There was no coffin plate to confirm Barber’s guess, but the lid was loose and he could see that the lead casing had already been cut open. ‘Somebody’, he recalled with an endearing disingenuousness, ‘had deliberately opened the coffin.
A horrible thought came over me that souvenirs might have been taken from the coffin. The idea was revolting, but I could not dismiss it. Had the body itself been removed? Terrible thought! From time to time visitors to the church had asserted in my hearing that the body of the Poet was not in the Vault. I wondered now on what ground this assertion could have been made. Had they known of the opening of the coffin, and received some secret information that the body had been removed? The more I thought about it, the more fearful I became of the possibility of the coffin being empty. There was the coffin before me – the lid was loose and easily raised – the leaden case within torn open. Within the case was another coffin of wood – the lid had never been fastened. What was beneath it? If I raised it, what should I discover? Dare I look within? Yes, the world should know the truth – that the body of the great poet was there – or that the coffin was empty. Reverently, very reverently, I raised the lid, and before my eyes there lay the embalmed body of Byron in as perfect a condition as when it was placed in the coffin one hundred and fourteen years ago.
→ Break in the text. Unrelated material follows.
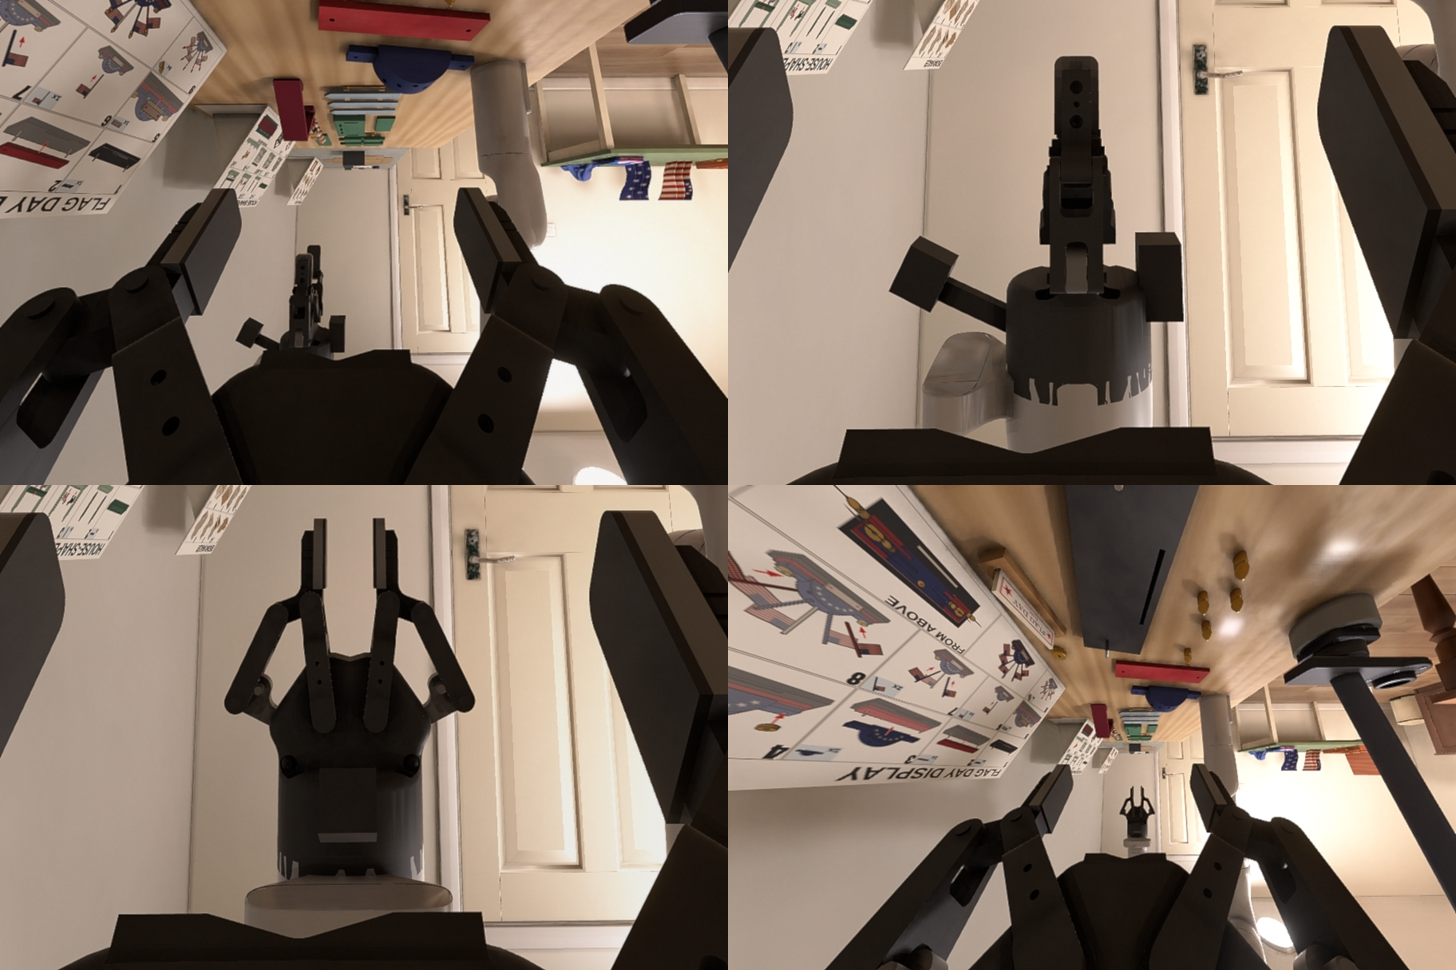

His features and hair were easily recognisable from the portraits with which I was so familiar. The serene, almost happy expression on his face made a profound impression upon me. The feet and ankles were uncovered, and I was able to establish the fact that his lameness had been that of the right foot. But enough – I gently lowered the lid of the coffin and as I did so, breathed a prayer for the peace of his soul.3
‘Close thy Byron and open thy Goethe’, that renegade Byronist Thomas Carlyle demanded in Sartor Resartus, but Barber’s vandalism is only the most literal example of England’s refusal to bend to the Sage of Ecclefechan. From the moment in July 1824 when Byron’s black servant struggled for one last view of his master’s coffin as it was lowered into the Hucknall vault, a defiant nation has shared his reluctance to let its most notorious poet go, a complex mix of curiosity and guilt driving it to re-stake its claim in the man it had once forced into exile.
It is as hard to exaggerate the impact of Byron’s death on England as it is that of his life. In the orthodox histories of the nineteenth century the two seminal figures of his age are Coleridge and Bentham, but both men were pre-eminently ‘sires of sires’, their influence disseminated through disciples until it was simply part of the zeitgeist – lived and breathed by men and women who would have been hard pressed to identify the source of their beliefs.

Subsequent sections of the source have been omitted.